7. I went to church last Sunday and received prayer for my continued healing. The person praying with me got the sense that I had attached shame to my difficulties with the pregnancy, birth and postpartum period. She was right. So we prayed about that specifically. There's a part of me that thinks brought this experience on myself and that I deserved the pain and difficulty. As if! I am so mean to myself. Right after prayer, I had an opportunity to reject the shame in response to a mildly shaming remark made by someone who came to see Anton. Though it might have been well intended, this person attempted to minimize my discomfort by explaining that it was my duty as a woman to suffer through the pregnancy and that my experience was no more or less painful than any other woman's. "Oh, no" I said. "This was no normal pregnancy or birth. I had three rare pregnancy complications, two of which were life-threatening and one of which could have been prevented, were it not for the neglect of the nurse the day I had the seizure." So I was able to defend myself without returning the favor of shame. Way to go Anne!

I can't imagine how much stronger I will feel once I begin working again. Being able to balance Anton with my previous life before pregnancy will feel wonderful, I am sure. I want all my worlds to meet.

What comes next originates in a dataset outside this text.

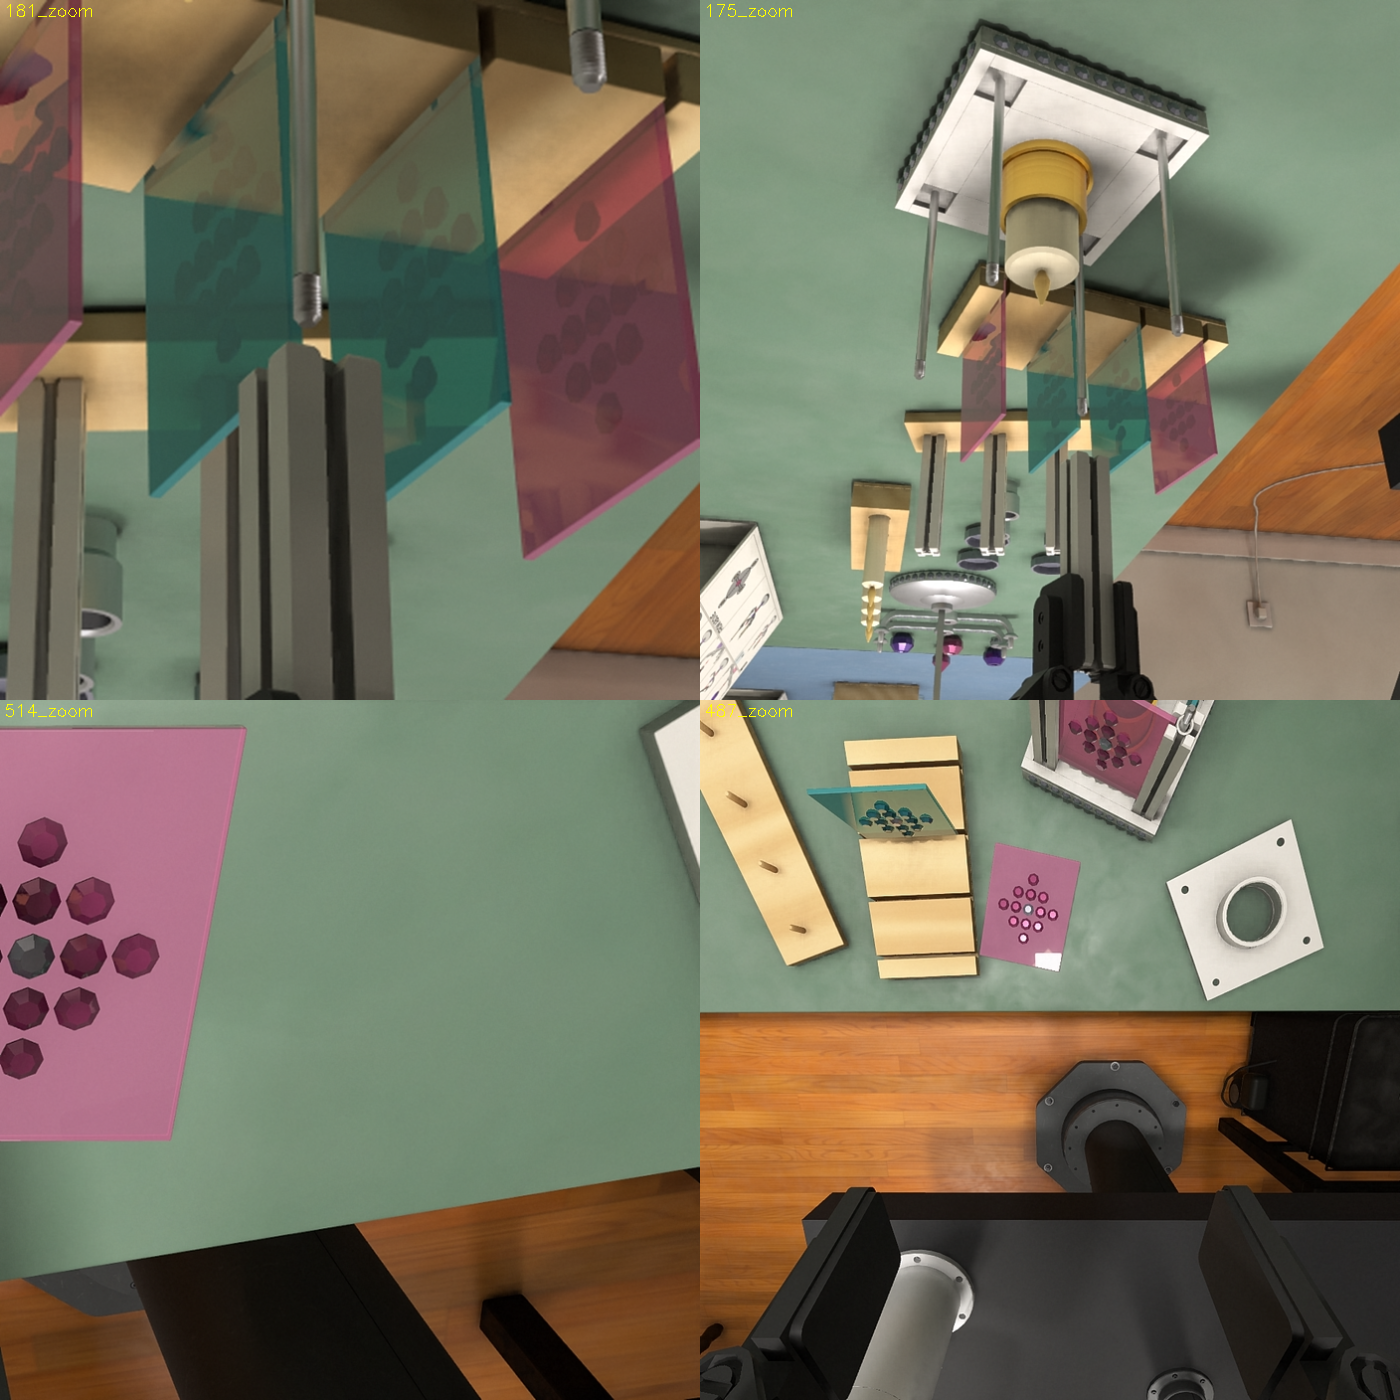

I love having Mom and Dad so close. It's like Christmas every day, having them here to play with and love Anton. Giving your parents a grandchild is the best way to say thank you for al the years of love and sacrifice they gave to you. I am so in love and man, oh man. do I understand my mother more now. More than ever before. Being a mother myself, even at this early stage, has done a lot to broaden my understanding of her perspective. The bond between mother and child is based on emotion purely. Without the emotion, the physical link doesn't work. Breast milk comes only when you think about and love your baby. Milk production is powered by your need for your baby and his for you. It's an amazing process. And I am humbled by it.

I have new pictures for you all to see here: Anton: Week 6

Thank you for your continued prayers and support.